In my October 2002 Ballantine-Ivy release, ECSTASY, my heroine is determined
never to let love destroy her life the way it did her mother. So she creates
a fantasy lover in her imagination – a sexy, dashing pirate to whom she can
give her heart without danger. Trouble is, she's compelled to marry a
notorious gamester who begins to resemble the imaginary lover of her dreams.
My current release, TEMPTING ADAM, doesn't have paranormal elements. If
something out of the ordinary was thrown into the mix, though, my heroine,
Lauren Bryant, a dedicated workaholic, would get very stressed out and do
her best to rationalize it. My hero, Adam Morely, who is much more laid back
and spontaneous, would probably go with the flow and enjoy whatever new
experience he was having.
Jack and Madeleine, in CINDERFELLA, would easily fall for some sort of
paranormal event, I think. They absolutely believe in fate and destiny. Face
it, when you don't recognize your dream date as the scruffy guy who's been
making your life hell at the office, you're definitely a sucker for magic!
I write for Superromance, and so far I haven't heard from any Super
readers who are eager to see supernatural elements. Our editors are
extremely open-minded and creative people, so I'm sure if the Superromance
market was clamoring for paranormal elements, the editors would be open to
the ideas! I think, though, that sometimes our books need a more "real"
feeling, so that the readers can completely identify with the characters
and their experiences. The good thing about Supers, though, is that we
have such a wide variety of "styles" and "tones." It's not just one
storyline after another, and I'll bet if someone turned in a fabulous
paranormal story, the editors would definitely consider it!
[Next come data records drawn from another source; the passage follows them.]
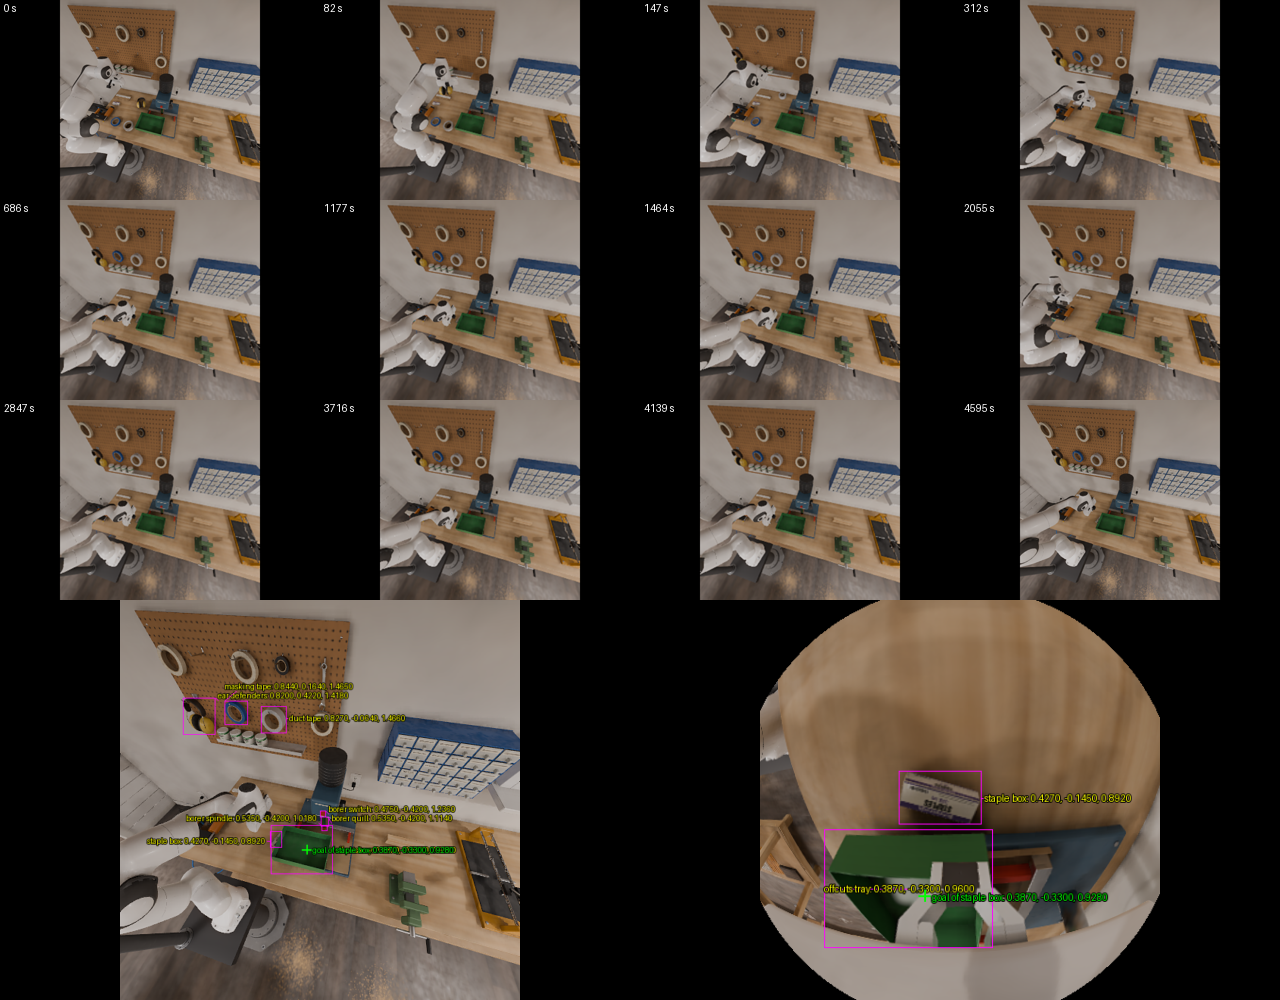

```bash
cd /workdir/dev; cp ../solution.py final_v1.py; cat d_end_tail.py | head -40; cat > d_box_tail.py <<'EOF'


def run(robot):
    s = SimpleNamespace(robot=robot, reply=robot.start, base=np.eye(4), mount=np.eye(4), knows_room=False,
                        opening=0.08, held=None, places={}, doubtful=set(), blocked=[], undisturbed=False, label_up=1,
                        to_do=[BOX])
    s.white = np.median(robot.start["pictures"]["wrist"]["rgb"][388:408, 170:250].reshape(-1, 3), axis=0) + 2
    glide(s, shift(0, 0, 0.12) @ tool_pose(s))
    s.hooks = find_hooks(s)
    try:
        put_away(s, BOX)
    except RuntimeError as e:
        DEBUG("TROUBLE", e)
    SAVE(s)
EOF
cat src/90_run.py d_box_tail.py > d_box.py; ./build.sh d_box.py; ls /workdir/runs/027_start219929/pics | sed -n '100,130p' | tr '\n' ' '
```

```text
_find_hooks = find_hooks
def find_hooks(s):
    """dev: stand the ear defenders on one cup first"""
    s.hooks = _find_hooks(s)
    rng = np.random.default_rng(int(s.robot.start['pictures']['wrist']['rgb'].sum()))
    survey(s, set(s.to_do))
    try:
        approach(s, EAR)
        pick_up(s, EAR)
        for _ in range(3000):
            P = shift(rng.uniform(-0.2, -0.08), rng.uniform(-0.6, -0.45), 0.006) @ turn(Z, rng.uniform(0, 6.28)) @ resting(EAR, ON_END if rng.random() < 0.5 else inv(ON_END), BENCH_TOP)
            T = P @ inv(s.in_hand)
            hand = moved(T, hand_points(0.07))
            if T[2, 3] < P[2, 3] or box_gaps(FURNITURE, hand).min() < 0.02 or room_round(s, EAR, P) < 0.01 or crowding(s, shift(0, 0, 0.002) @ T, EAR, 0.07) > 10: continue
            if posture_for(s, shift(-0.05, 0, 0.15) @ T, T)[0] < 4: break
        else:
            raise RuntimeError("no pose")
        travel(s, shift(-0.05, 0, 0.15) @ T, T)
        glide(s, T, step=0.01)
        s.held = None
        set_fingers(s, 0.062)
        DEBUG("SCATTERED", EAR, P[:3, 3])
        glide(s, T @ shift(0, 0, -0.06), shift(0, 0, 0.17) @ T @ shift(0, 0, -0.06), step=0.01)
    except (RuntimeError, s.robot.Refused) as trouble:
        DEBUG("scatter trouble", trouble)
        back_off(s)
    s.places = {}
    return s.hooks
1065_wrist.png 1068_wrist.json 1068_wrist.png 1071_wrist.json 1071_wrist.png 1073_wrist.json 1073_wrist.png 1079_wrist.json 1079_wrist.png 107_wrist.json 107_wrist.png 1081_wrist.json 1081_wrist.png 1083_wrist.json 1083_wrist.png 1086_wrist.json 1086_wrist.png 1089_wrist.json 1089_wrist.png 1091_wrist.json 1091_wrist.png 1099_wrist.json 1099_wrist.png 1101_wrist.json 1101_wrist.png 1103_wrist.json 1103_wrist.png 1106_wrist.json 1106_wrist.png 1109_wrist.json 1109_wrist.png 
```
I write character driven stories, and have yet to meet a character that let anything throw them for long. Neither of my two releases in October have a paranormal element in them, but dealing with that issue wouldn't be a problem for the characters. In my contemporary Christmas novella, UNDER THE MISTLETOE, a woman with six children, a nanny and a housekeeper moves next door to a bachelor psychatrist who knows a thing or two about being a grouch. If Holly Noel Winter can handle all of this, she certainly could deal with a few paranormal events tossed into the situation. My Scottish novella, THE BRIDE OF BLACKNESS CASTLE takes place on a deserted island where a hero straight out of "Beauty and the Beast" resides. With the gothic element already present in the story, the sudden appearance of something/someone from the paranormal realm wouldn't be any surprise to Lady Anne, who sees Robert McQueen as something from a different world already.